Lain lagi di sebuah kota, seorang ibu rumah tangga menggunakan mesin cuci otomatis. Ia tak perlu lagi mengeluarkan tenaga untuk menimba air, mengucek baju, lalu memerasnya untuk dijemur. Ia hanya perlu mencolok kabel listrik dan menekan beberapa tombol untuk membuat baju keluarganya bersih. Betapa mudahnya.

Hingga suatu ketika, sang petani dan ibu rumah tangga itu menghadapi sebuah kejadian yang tidak diinginkan. Mata sang petani tiba-tiba silap, hingga traktornya hampir menabrak anaknya yang bermain di sawah. Begitu juga dengan ibu rumah tangga, anak balitanya bermain di dekat mesin cuci yang menyala, hingga jatuh dan terperangkap di dalamnya.

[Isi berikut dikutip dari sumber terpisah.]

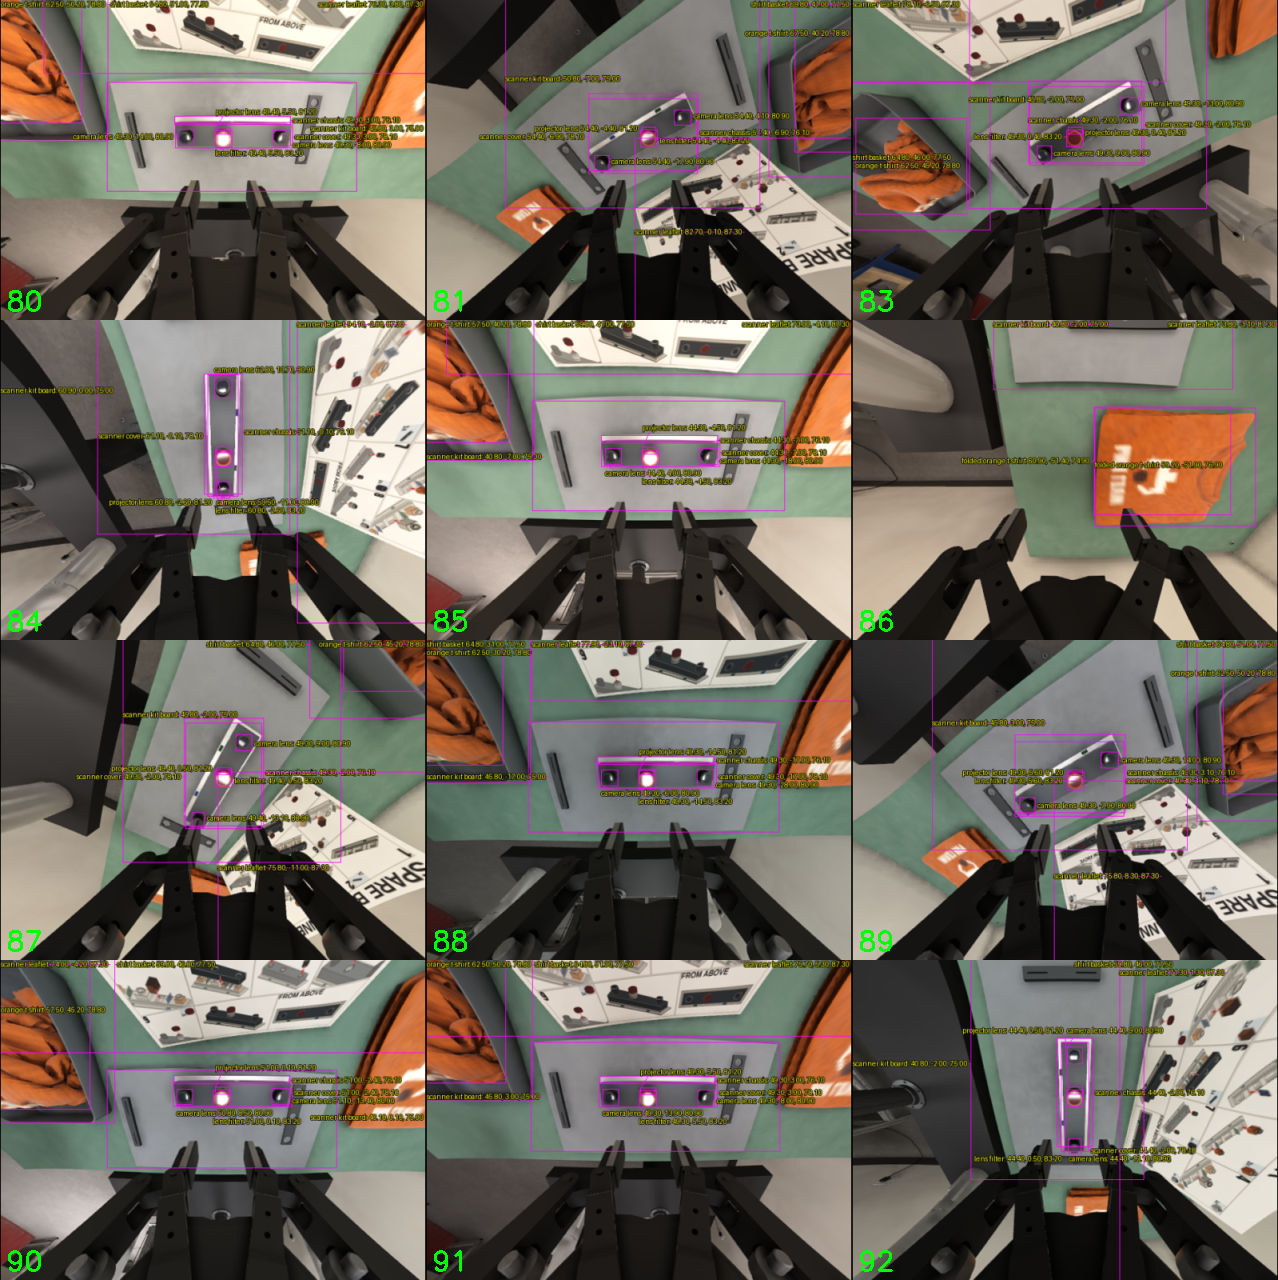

Kalian pasti bisa menebak apa yang akan dilakukan sang petani dan ibu rumah tangga itu. Menyelamatkan anaknya? Ya, tentu saja, setiap manusia yang sadar tentu akan berpikir begitu. Bila tidak, maka boleh dikata anda bukanlah seorang manusia, melainkan seonggok mesin yang tak memiliki rasa kemanusiaan.

Sang petani akan membelokkan traktor begitu ia sadar anaknya akan terkena bahaya. Ibu rumah tangga akan cepat mencabut kabel mesin cuci dari aliran listrik, lalu menyelamatkan anaknya. Keduanya tetap memegang kendali pada mesin yang membantu mereka, bukan sebaliknya.

Saya kira begitulah semestinya pejabat birokrasi bekerja. Tidak hanya sekadar mengikut pada mesin, standar operasional dan sistem saja. Tidak. Sebab seringkali ada hal-hal yang luput dalam pembuatan, juga saat sistem dan standar operasional itu dijalankan.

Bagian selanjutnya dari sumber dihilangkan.